Dollar Disaster: Buck hits lowest since dollar index created

The chickens of too many rate cuts came home to roost as the dollar index fell to its lowest possible on news that China was going to diversify out of its dollar assets.

Gold shot even higher, nearing the $850 mark and 10% (in $ terms) off its all time high.
The euro is now seriously overbought, and will probably correct in 2008, but don’t look for anything like that any time soon.

Technically, too, the dollar looks ripe for a correction at this point, but technicals don’t always come into play when the market is simply panicking out of the buck, fearing ever more rate cuts from the moronic, thieving Fed.

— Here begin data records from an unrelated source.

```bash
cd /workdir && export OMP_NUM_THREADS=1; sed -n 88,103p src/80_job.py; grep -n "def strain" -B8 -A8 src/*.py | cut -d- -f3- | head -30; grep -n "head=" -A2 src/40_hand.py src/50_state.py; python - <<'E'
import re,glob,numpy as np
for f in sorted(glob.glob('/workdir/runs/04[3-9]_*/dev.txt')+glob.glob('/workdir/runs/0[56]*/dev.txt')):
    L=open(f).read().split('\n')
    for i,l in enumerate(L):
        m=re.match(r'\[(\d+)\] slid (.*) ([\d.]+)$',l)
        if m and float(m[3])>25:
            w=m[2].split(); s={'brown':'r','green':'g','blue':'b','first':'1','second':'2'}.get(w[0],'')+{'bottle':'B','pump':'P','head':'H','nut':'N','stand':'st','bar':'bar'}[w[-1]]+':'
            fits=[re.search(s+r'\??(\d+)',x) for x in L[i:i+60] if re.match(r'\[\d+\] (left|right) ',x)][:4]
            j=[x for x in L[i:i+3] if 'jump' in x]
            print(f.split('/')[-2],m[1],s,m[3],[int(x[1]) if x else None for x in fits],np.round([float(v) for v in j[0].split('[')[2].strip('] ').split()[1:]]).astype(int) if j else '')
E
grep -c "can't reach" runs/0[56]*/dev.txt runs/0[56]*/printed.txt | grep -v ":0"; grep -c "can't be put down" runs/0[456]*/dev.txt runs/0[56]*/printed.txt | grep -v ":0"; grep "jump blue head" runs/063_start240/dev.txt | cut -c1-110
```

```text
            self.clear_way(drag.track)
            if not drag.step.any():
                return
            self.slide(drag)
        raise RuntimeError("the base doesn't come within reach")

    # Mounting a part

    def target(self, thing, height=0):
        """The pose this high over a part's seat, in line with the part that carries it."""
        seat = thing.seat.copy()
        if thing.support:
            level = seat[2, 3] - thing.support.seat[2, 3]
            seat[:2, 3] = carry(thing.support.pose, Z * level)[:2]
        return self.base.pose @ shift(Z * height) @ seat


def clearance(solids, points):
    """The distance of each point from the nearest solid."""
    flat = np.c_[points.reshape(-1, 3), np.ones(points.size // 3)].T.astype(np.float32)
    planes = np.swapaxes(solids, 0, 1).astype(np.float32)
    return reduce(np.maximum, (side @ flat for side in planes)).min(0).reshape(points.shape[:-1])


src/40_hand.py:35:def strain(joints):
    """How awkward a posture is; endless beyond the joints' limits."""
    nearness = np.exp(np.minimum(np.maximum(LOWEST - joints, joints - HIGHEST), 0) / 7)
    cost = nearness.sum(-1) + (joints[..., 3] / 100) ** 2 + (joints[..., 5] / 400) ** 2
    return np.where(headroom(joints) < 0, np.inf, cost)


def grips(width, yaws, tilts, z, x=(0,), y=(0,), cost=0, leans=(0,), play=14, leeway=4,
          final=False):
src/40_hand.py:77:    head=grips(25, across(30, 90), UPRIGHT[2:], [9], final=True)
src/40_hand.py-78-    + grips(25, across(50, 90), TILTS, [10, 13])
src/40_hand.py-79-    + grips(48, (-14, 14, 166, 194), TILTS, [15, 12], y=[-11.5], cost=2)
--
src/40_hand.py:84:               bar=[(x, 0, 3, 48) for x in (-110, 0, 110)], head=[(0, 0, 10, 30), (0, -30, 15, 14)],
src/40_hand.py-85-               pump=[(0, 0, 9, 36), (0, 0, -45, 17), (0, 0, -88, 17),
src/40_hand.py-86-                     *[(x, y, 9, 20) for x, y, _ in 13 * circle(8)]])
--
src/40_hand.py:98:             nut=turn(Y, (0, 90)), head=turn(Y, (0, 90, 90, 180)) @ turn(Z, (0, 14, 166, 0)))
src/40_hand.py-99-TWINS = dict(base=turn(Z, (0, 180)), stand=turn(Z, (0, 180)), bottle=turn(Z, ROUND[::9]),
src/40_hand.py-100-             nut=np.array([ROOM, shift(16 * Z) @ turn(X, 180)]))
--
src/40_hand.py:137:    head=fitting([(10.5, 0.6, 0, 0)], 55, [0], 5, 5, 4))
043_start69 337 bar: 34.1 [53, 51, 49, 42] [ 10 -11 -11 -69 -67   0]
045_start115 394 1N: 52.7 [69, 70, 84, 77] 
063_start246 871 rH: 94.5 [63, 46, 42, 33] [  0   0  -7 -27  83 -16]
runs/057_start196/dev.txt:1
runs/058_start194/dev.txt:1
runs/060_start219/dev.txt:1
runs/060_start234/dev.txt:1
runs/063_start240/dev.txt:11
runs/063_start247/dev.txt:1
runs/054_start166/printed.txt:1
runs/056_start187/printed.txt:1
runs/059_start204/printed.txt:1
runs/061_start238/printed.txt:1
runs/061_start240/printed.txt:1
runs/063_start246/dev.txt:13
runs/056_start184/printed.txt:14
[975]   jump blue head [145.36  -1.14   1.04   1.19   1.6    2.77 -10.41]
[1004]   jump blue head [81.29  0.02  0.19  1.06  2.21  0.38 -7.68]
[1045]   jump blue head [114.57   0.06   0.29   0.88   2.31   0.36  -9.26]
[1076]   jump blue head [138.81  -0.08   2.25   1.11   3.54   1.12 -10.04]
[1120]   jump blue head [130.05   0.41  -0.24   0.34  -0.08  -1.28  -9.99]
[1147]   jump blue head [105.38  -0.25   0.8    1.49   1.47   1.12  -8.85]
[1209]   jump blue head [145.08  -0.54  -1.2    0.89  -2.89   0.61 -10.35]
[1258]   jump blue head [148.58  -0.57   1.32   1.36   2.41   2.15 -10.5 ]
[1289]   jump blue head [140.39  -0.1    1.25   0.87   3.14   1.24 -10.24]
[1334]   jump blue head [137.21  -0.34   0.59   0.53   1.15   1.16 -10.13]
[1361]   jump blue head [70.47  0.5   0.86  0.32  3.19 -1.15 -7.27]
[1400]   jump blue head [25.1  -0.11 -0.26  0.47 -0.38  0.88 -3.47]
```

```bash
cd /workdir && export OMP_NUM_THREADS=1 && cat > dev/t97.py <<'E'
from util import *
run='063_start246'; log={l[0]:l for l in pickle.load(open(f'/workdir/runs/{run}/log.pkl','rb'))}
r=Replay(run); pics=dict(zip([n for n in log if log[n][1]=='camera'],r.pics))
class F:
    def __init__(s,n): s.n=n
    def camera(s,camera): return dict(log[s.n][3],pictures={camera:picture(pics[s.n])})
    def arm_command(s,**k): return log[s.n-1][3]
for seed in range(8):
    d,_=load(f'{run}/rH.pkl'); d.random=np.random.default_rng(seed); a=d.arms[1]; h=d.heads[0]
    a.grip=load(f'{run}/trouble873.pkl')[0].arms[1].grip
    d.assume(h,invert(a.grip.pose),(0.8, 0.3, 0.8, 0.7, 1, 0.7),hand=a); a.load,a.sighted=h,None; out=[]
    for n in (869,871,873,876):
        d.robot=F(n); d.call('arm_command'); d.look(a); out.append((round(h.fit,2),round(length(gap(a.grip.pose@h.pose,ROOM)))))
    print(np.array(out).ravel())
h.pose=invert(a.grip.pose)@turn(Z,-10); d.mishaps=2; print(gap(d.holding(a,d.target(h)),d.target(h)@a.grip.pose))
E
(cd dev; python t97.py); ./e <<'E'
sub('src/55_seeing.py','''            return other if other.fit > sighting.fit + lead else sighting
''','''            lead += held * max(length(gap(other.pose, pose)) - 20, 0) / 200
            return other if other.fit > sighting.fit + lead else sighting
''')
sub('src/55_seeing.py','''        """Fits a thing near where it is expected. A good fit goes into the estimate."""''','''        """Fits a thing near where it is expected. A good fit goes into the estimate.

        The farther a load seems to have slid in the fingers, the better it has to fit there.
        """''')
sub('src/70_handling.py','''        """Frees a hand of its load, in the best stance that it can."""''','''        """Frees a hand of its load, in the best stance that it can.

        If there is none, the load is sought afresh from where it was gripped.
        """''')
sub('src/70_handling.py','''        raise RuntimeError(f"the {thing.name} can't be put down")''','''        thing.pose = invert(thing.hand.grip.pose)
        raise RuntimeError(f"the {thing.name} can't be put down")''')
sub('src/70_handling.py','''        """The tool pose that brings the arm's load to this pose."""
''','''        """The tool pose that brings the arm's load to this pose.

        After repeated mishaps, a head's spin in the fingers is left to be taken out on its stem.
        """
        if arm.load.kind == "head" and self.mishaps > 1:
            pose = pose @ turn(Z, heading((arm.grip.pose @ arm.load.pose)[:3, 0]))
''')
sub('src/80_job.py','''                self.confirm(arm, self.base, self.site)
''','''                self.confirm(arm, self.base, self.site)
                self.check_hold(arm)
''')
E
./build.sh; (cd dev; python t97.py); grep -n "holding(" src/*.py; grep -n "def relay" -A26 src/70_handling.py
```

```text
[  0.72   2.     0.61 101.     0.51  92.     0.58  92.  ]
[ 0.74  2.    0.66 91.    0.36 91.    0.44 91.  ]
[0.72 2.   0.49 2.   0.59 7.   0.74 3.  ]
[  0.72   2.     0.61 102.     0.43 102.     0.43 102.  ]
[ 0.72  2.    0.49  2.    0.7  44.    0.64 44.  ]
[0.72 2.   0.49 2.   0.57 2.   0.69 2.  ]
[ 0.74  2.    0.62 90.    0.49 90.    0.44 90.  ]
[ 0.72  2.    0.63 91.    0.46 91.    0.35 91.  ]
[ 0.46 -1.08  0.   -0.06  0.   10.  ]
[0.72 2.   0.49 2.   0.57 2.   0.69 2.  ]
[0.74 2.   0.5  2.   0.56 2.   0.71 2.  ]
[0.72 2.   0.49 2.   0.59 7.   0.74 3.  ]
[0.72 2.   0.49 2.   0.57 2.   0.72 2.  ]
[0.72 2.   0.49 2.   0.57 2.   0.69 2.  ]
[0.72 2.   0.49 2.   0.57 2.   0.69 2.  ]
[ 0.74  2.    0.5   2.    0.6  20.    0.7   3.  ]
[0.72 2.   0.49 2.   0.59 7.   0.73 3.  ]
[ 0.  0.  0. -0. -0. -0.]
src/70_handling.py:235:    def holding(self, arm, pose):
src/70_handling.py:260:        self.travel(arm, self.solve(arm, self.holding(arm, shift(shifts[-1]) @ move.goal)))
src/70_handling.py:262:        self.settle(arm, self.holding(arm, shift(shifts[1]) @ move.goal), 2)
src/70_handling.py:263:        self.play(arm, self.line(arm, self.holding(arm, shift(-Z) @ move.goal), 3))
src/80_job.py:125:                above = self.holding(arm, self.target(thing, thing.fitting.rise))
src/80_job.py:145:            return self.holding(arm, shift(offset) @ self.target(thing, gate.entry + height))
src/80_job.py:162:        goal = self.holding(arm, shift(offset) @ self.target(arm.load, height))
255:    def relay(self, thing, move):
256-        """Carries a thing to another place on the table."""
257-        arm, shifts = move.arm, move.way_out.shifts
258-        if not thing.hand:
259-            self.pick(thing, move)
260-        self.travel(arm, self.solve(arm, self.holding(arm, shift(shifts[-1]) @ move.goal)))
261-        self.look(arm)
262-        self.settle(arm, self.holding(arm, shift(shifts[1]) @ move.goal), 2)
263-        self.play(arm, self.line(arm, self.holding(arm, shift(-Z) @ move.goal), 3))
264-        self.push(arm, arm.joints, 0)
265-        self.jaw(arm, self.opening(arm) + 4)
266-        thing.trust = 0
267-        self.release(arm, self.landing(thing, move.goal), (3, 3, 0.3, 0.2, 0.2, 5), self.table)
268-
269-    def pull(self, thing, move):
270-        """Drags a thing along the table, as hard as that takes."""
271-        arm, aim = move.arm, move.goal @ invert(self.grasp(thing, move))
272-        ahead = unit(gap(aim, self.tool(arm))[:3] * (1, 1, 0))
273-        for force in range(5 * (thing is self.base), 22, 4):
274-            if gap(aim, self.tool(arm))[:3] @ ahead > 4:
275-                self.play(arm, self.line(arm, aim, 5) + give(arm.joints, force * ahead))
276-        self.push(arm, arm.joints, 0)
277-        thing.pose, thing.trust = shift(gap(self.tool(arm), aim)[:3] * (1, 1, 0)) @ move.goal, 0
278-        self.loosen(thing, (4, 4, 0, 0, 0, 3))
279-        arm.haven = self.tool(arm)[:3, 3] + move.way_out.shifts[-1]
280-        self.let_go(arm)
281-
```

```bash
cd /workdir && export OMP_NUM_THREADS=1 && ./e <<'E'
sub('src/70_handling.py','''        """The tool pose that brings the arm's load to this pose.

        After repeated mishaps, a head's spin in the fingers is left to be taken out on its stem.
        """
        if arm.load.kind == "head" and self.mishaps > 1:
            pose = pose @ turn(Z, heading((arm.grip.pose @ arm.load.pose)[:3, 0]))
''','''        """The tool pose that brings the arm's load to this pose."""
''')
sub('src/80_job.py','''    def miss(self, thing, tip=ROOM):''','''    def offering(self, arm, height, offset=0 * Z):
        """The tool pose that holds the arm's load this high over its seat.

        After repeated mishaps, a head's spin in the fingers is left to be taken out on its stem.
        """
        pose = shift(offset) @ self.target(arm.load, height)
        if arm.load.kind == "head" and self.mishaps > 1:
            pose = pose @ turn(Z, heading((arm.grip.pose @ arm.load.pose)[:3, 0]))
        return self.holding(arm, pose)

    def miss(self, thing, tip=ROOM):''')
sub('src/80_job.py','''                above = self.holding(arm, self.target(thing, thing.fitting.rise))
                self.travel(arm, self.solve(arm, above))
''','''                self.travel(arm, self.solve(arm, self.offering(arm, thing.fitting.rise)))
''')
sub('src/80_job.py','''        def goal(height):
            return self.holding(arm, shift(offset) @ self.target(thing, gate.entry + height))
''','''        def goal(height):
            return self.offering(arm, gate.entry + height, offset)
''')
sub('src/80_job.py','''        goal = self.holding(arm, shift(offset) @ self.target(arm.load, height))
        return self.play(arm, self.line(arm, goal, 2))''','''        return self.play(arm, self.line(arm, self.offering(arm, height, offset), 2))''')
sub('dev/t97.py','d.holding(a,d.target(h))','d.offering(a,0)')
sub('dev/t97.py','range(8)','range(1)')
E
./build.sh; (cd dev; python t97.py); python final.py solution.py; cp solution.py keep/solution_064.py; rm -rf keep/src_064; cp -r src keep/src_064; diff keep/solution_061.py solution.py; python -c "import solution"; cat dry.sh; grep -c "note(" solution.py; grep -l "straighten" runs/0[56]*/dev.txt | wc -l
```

When Jim Rogers advises moving out of all dollar denominated assets and even supermodels and actresses insist on getting paid in euros (or in Kruger rands), party time in the US for all you tax-and-kill enthusiasts is over. The bill is coming due now. Who’s going to pay? The creditors, of course!

Writes the Independent:

“The banks remain unwilling to lend to each other, preferring to rebuild their balance sheets and “hoard liquidity” to buttress themselves against any shocks from repatriating off-balance-sheet losses from their special investment vehicles (SIVs). However, this tightening up has led to a vicious circle. Making credit tougher has exacerbated the problems of struggling mortgage holders in America; default rates then rise and make the banks even more exposed to losses as credit agencies downgrade their assets. This seems to be what happened at Citigroup. The admission that it was unable to assure investors that a potential $11bn write-down for sub-prime mortgages would not grow has led to this fresh fit of extreme nervousness. Huge write-downs by Merrill Lynch ($7.9bn) and UBS ($3.4bn) have not helped.”